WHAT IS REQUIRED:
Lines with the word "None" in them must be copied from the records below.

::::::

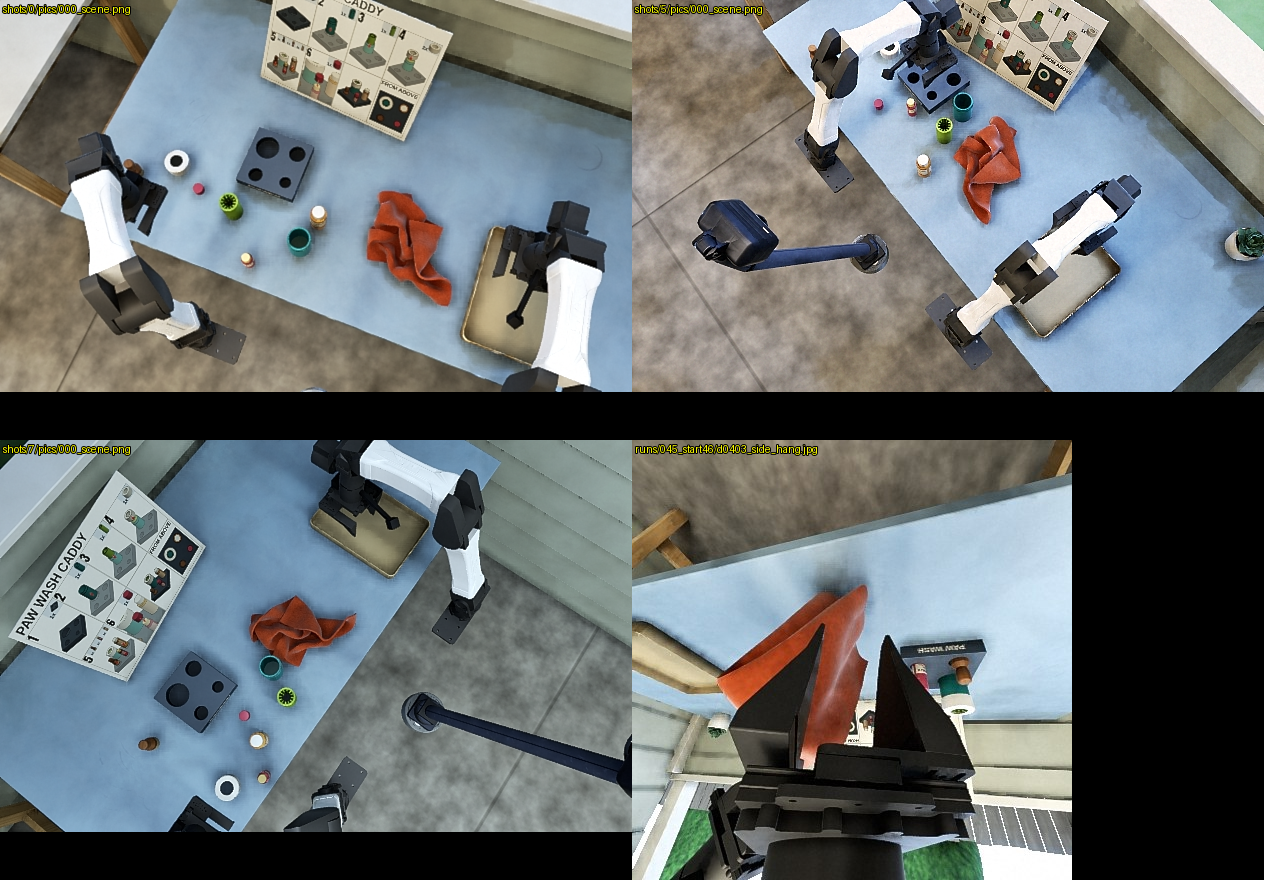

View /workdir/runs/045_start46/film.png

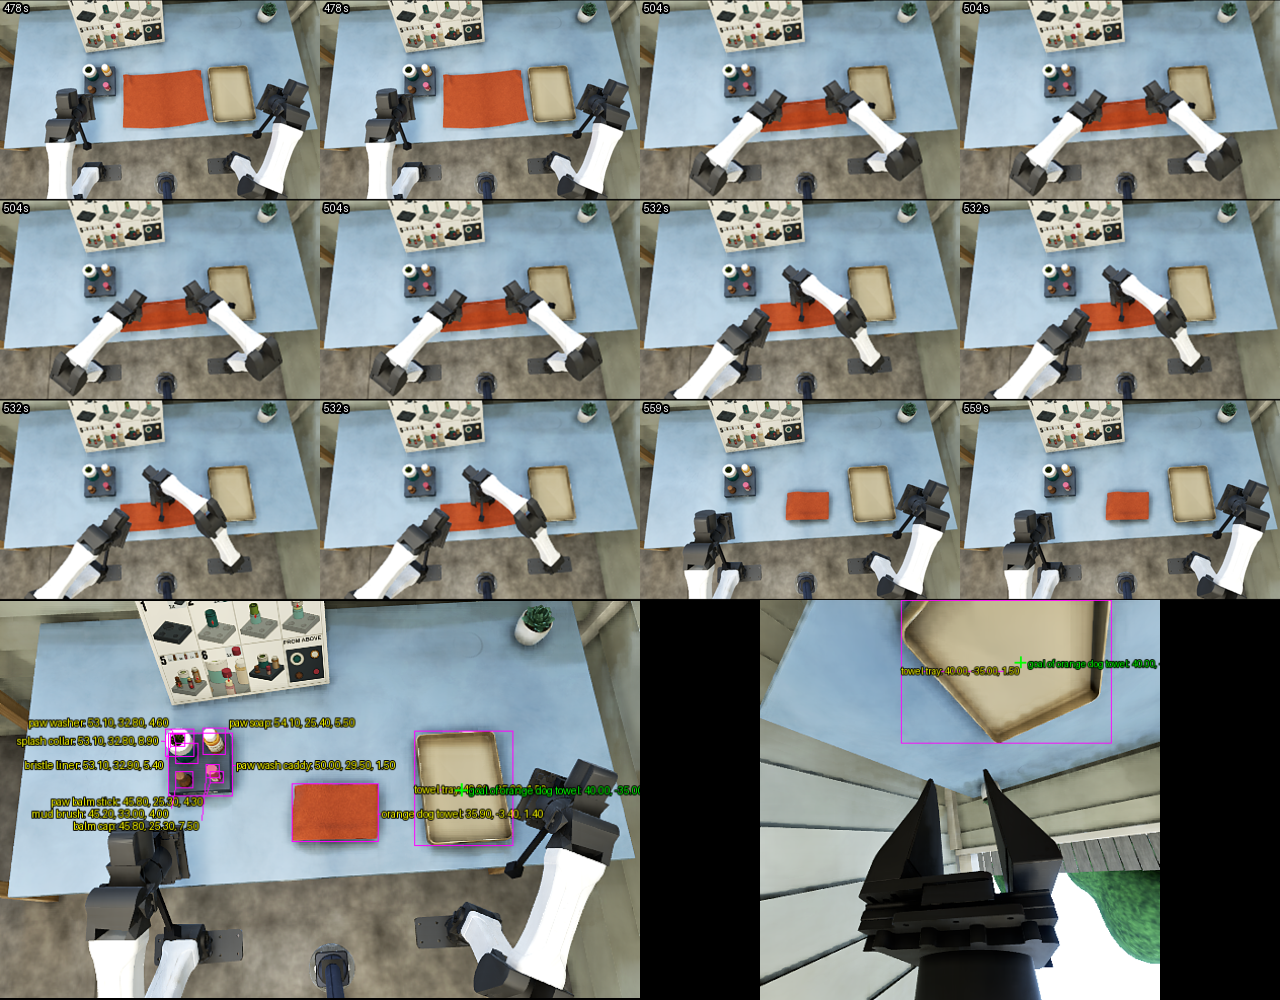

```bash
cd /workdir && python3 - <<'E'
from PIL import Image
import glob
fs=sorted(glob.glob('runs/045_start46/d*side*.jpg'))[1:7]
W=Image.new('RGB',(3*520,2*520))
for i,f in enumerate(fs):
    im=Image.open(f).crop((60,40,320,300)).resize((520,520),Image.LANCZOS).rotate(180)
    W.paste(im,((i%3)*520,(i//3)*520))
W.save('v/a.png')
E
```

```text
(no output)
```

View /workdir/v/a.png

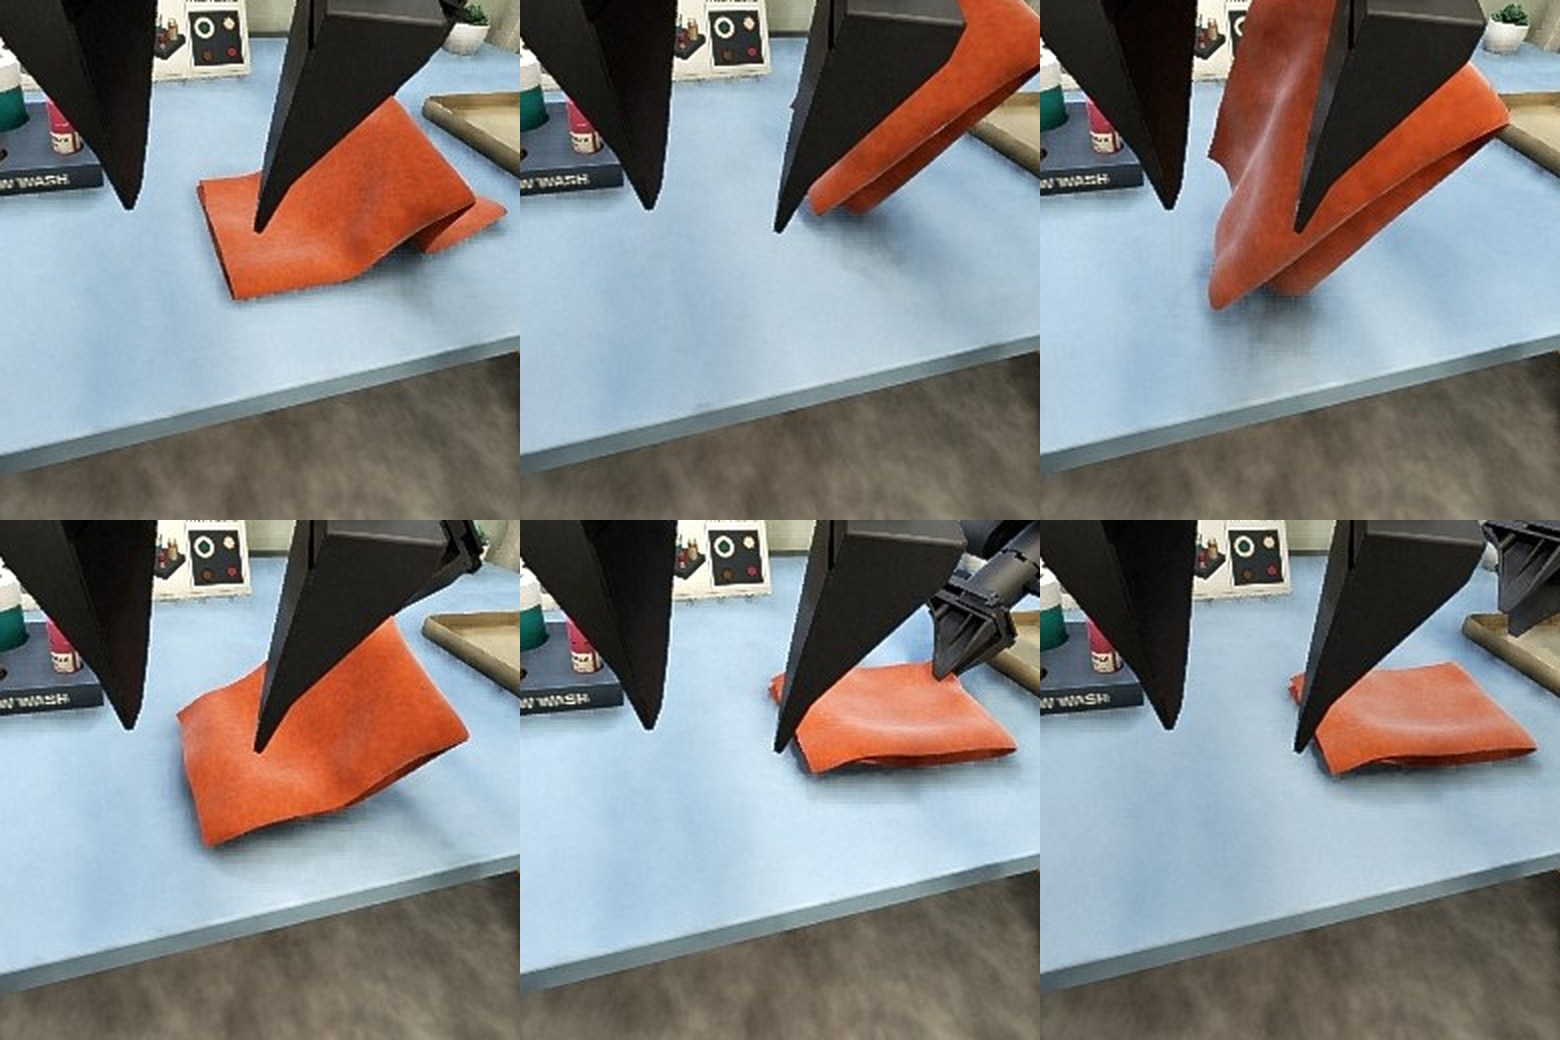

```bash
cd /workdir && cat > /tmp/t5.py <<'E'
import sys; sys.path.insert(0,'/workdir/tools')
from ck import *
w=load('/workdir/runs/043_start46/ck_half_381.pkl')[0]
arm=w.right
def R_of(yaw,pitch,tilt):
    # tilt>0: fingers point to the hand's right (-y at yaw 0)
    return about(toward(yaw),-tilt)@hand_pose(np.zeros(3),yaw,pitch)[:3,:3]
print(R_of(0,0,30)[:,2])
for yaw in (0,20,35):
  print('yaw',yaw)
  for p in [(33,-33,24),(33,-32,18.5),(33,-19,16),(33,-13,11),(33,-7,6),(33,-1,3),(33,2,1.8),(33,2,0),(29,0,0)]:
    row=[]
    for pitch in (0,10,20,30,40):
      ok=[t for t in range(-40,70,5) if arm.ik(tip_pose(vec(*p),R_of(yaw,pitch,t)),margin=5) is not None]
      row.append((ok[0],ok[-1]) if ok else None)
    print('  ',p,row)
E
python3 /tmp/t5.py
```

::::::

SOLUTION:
      ok=[t for t in range(-40,70,5) if arm.ik(tip_pose(vec(*p),R_of(yaw,pitch,t)),margin=5) is not None]
      row.append((ok[0],ok[-1]) if ok else None)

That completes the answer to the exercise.